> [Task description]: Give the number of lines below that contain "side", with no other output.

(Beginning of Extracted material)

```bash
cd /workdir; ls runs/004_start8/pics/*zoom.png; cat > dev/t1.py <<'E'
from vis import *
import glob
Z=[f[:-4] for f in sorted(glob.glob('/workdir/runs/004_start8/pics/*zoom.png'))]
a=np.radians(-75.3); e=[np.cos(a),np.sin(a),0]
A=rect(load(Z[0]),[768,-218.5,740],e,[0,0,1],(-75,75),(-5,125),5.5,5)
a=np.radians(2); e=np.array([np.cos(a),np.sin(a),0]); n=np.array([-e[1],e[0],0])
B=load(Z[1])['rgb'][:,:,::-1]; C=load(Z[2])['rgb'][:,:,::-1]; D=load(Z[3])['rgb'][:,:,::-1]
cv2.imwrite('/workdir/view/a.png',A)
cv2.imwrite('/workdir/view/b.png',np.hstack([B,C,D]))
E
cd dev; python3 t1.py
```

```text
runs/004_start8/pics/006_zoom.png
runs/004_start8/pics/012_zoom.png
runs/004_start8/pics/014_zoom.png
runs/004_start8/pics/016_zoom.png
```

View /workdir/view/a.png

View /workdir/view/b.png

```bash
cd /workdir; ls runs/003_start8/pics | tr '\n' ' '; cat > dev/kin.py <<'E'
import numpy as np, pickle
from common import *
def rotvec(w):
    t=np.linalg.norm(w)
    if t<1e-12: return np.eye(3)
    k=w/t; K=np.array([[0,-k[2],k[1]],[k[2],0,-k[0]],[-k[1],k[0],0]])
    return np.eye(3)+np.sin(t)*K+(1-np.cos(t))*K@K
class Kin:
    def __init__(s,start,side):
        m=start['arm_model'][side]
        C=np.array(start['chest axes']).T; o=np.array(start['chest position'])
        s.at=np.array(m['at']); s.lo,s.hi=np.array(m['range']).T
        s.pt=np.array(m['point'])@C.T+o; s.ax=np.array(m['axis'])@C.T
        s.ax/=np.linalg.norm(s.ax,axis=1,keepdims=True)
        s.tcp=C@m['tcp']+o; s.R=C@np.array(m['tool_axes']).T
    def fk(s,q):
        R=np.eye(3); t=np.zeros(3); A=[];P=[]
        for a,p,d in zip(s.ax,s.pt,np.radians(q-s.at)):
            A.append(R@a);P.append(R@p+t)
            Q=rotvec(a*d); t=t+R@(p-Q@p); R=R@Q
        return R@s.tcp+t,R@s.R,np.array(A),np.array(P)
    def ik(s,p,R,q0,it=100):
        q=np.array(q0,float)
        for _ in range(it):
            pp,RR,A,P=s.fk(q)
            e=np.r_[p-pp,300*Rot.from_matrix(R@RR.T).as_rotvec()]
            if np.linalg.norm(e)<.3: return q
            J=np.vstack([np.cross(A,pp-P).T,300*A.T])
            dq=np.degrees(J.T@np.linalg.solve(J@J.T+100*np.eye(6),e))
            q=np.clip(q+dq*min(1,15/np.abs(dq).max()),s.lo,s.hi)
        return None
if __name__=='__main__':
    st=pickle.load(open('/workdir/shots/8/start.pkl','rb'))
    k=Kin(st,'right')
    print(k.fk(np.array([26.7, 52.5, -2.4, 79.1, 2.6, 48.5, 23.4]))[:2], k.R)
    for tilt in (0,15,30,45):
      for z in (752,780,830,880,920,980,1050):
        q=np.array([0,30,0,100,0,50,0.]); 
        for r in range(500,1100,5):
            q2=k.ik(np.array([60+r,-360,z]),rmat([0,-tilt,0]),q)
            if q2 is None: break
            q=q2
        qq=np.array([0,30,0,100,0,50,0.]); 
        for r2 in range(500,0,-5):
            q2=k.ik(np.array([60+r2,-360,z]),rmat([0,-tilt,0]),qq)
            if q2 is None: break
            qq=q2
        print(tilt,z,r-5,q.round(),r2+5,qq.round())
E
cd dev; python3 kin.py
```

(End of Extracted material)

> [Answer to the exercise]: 2